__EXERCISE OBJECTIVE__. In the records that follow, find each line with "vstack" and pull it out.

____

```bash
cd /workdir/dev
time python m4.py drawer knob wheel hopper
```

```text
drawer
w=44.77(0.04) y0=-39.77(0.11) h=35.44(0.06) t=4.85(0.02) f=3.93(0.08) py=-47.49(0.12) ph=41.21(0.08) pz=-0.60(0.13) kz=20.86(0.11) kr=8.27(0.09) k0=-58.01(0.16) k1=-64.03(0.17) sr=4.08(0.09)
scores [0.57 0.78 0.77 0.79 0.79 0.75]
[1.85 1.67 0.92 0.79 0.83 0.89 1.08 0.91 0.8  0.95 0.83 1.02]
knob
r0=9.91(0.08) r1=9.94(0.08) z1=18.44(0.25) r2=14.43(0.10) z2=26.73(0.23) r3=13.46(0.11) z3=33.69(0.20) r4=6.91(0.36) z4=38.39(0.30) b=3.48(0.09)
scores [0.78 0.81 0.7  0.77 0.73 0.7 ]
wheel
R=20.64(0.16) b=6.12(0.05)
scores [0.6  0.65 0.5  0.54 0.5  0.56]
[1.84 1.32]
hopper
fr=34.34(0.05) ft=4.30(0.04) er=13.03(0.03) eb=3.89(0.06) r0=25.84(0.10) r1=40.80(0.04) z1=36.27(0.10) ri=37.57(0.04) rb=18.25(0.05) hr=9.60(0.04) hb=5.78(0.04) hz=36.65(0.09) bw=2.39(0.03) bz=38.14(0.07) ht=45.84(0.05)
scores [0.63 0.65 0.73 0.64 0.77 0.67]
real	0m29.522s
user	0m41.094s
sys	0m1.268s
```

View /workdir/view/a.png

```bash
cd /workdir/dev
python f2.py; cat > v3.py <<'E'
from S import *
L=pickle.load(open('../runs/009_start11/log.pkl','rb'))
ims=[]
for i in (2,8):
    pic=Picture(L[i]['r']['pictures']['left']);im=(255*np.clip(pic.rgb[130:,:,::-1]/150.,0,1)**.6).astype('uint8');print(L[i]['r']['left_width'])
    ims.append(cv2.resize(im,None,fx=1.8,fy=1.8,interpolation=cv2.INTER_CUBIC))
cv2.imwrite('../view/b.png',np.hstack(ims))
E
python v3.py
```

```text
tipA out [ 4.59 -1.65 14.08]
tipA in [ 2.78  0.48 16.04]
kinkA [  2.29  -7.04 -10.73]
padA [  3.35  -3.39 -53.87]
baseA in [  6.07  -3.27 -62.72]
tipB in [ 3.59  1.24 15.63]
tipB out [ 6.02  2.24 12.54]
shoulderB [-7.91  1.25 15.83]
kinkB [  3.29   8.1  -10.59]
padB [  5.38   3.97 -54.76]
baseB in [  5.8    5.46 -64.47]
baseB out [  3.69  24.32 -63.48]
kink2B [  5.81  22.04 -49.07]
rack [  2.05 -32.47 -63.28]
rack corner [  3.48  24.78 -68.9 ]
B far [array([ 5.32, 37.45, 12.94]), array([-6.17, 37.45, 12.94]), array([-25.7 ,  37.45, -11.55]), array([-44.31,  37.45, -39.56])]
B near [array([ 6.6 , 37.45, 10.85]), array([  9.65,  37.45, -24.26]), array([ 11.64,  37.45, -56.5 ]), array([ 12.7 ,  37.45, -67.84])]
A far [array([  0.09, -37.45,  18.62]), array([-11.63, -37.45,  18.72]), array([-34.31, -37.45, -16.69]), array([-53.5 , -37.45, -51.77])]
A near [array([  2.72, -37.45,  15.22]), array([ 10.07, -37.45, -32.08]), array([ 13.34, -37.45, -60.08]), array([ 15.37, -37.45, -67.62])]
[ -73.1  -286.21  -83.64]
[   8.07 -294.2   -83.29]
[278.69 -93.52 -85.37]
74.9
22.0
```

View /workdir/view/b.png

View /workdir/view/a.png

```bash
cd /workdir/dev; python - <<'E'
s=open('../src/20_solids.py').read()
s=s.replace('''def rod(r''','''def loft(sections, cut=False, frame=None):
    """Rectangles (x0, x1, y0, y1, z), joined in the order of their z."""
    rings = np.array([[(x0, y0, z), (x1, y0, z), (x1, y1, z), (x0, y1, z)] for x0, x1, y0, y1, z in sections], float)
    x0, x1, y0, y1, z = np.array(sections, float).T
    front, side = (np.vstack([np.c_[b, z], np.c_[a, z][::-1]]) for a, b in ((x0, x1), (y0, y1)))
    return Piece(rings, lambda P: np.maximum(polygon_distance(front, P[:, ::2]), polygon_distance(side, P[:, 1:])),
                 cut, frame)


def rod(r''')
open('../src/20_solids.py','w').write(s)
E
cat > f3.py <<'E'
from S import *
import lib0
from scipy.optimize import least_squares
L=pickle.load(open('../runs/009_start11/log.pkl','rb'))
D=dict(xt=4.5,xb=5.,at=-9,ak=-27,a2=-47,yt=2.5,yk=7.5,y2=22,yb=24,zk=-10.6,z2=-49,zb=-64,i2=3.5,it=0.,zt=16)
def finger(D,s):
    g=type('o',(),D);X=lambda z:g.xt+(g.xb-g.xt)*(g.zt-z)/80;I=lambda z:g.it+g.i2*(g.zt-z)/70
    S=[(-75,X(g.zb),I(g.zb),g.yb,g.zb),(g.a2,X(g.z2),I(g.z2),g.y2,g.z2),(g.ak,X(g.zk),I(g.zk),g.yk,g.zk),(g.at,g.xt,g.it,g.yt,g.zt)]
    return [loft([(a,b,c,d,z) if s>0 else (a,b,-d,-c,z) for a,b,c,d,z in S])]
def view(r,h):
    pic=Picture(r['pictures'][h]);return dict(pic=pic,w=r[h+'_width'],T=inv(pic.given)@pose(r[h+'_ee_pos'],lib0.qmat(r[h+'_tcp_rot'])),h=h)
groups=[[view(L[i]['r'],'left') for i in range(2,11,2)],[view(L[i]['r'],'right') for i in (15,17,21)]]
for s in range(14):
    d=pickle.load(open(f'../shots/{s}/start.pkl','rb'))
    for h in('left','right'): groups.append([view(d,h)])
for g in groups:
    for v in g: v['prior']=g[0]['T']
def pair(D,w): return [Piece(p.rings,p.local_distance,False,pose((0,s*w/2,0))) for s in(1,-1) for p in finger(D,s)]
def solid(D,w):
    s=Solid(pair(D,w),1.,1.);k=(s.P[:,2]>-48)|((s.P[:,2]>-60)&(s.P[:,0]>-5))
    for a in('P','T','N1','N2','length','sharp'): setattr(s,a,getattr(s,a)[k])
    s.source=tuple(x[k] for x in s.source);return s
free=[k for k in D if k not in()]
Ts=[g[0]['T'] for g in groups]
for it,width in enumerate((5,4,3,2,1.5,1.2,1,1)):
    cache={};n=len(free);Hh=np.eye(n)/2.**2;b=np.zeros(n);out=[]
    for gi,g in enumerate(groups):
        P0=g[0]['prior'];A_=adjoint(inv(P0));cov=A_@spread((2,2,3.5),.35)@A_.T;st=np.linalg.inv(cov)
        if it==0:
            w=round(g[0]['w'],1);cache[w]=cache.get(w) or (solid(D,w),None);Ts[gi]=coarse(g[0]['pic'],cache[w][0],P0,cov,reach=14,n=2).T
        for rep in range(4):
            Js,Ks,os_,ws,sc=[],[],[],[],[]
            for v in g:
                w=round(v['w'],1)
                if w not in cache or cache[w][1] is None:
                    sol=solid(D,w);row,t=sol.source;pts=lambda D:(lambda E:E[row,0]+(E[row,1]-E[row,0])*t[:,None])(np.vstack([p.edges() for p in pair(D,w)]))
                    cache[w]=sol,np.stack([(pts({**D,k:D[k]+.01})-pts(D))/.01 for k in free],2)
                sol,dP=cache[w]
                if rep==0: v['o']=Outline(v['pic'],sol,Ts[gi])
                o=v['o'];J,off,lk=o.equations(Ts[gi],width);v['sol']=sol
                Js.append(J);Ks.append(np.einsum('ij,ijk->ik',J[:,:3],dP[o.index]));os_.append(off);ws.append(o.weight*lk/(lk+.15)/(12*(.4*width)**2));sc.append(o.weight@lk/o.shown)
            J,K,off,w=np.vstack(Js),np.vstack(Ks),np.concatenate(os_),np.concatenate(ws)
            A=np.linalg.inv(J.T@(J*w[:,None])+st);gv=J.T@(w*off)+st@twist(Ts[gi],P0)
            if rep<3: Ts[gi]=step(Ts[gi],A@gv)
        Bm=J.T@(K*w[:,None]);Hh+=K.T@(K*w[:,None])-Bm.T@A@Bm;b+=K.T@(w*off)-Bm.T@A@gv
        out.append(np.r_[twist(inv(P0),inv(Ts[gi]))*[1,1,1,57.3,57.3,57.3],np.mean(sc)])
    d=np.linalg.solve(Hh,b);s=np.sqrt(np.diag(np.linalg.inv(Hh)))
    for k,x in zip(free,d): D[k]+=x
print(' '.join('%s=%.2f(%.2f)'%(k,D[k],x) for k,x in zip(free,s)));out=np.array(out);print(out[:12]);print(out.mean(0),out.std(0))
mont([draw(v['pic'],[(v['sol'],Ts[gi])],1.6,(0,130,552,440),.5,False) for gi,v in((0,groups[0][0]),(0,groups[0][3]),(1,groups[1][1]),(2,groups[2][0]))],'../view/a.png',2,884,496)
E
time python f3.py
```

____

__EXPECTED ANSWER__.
    front, side = (np.vstack([np.c_[b, z], np.c_[a, z][::-1]]) for a, b in ((x0, x1), (y0, y1)))
                    sol=solid(D,w);row,t=sol.source;pts=lambda D:(lambda E:E[row,0]+(E[row,1]-E[row,0])*t[:,None])(np.vstack([p.edges() for p in pair(D,w)]))
            J,K,off,w=np.vstack(Js),np.vstack(Ks),np.concatenate(os_),np.concatenate(ws)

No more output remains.